21. The court’s discretionary powers are constrained by the objectives of the Constitution to grant access to justice. Access to justice is both ways. One, the right to enjoy the fruits of a judgment. Two, the right of an aggrieved party to appeal against the decision. ‘Discretion’ signifies a number of different legal concepts. Here the order is discretionary because it depends on the application of a very general standard— what is ‘just and equitable’ — which calls for an overall assessment in the light of the factors mentioned in the Constitution or a statutory provision, each of which in turn calls for an assessment of circumstances. (See Norbis v Norbis[6]).

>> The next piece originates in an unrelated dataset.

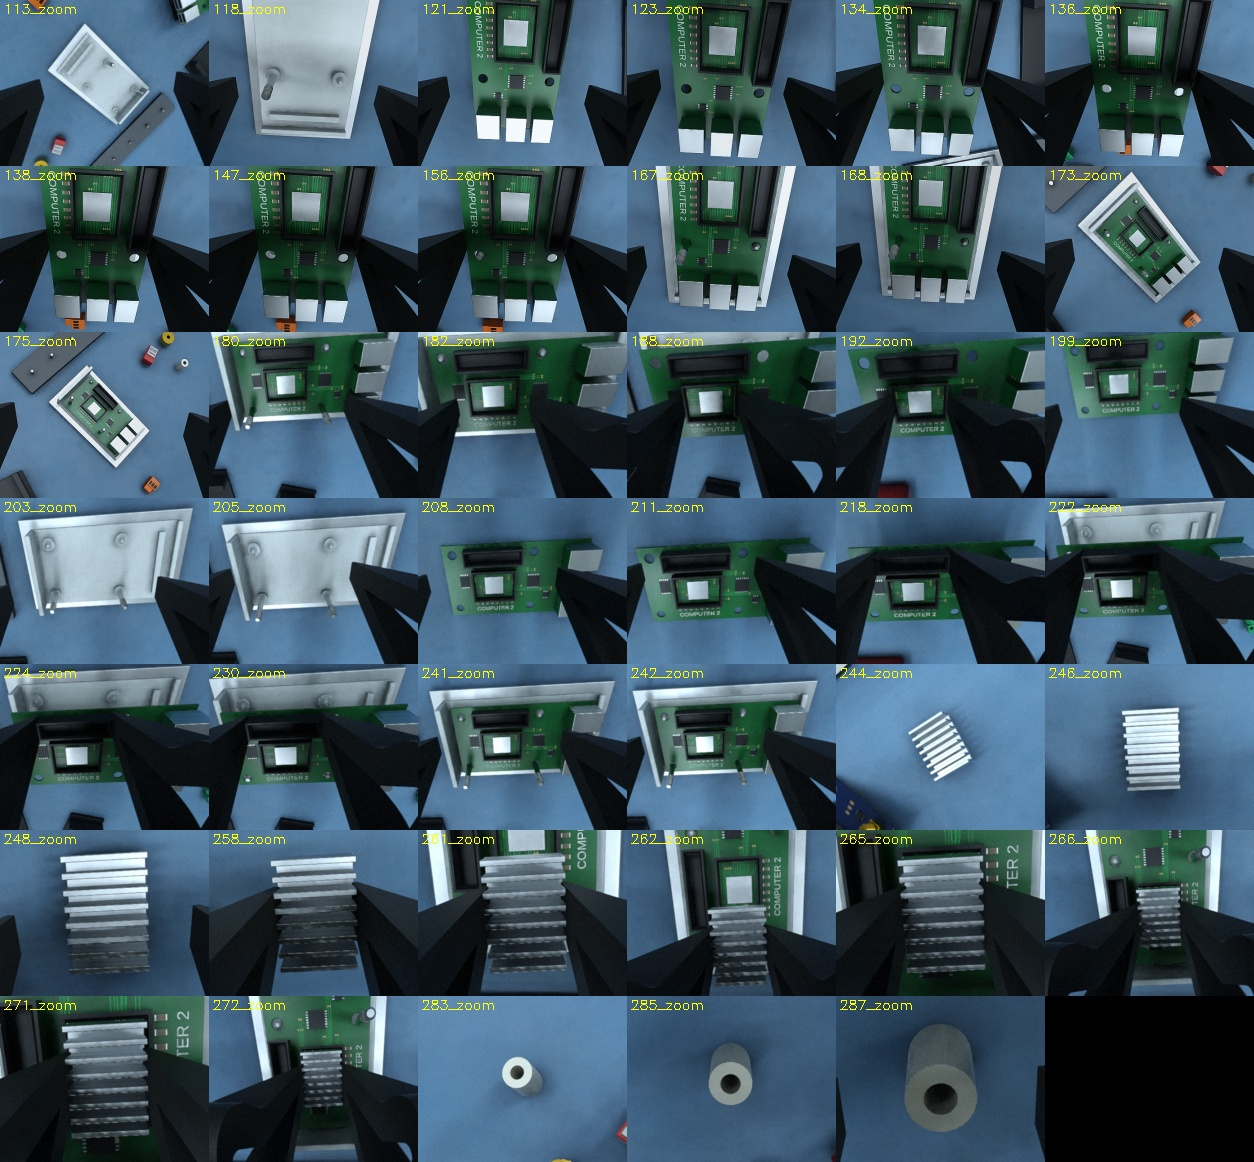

22. Broadly speaking, the exercise of the court’s discretionary power is influenced by considerations of justice and fairness, having regard to the facts and circumstances in the particular matter before it. A review of the tests and authorities discussed above and the facts of this case leave me with no doubt that this is not a proper case for the court to grant the leave sought. Having declined to grant leave, it follows that there is no basis upon which the prayers for stay ca be considered.  Consequently, I dismiss the applicant’s application dated 11thFebruary 2021. I make no orders as to costs.

Orders accordingly

DATED, SIGNED AND DELIVERED VIA E-MAIL AT NAIROBI THIS 5TH   DAY OF  JULY 2021

JOHN M. MATIVO

JUDGE

[1] {2019} e KLR.

[2] {2014} eKLR.

[3] Civil Appeal No. 63 OF 1997.

[4] 1770 (98) ER 327

[5] [77 ER 209; (1597) 5 Co.Rep.99].

[6] [1986] HCA 17; 161 CLR 513; 60 ALJR 335; 65 ALR 12.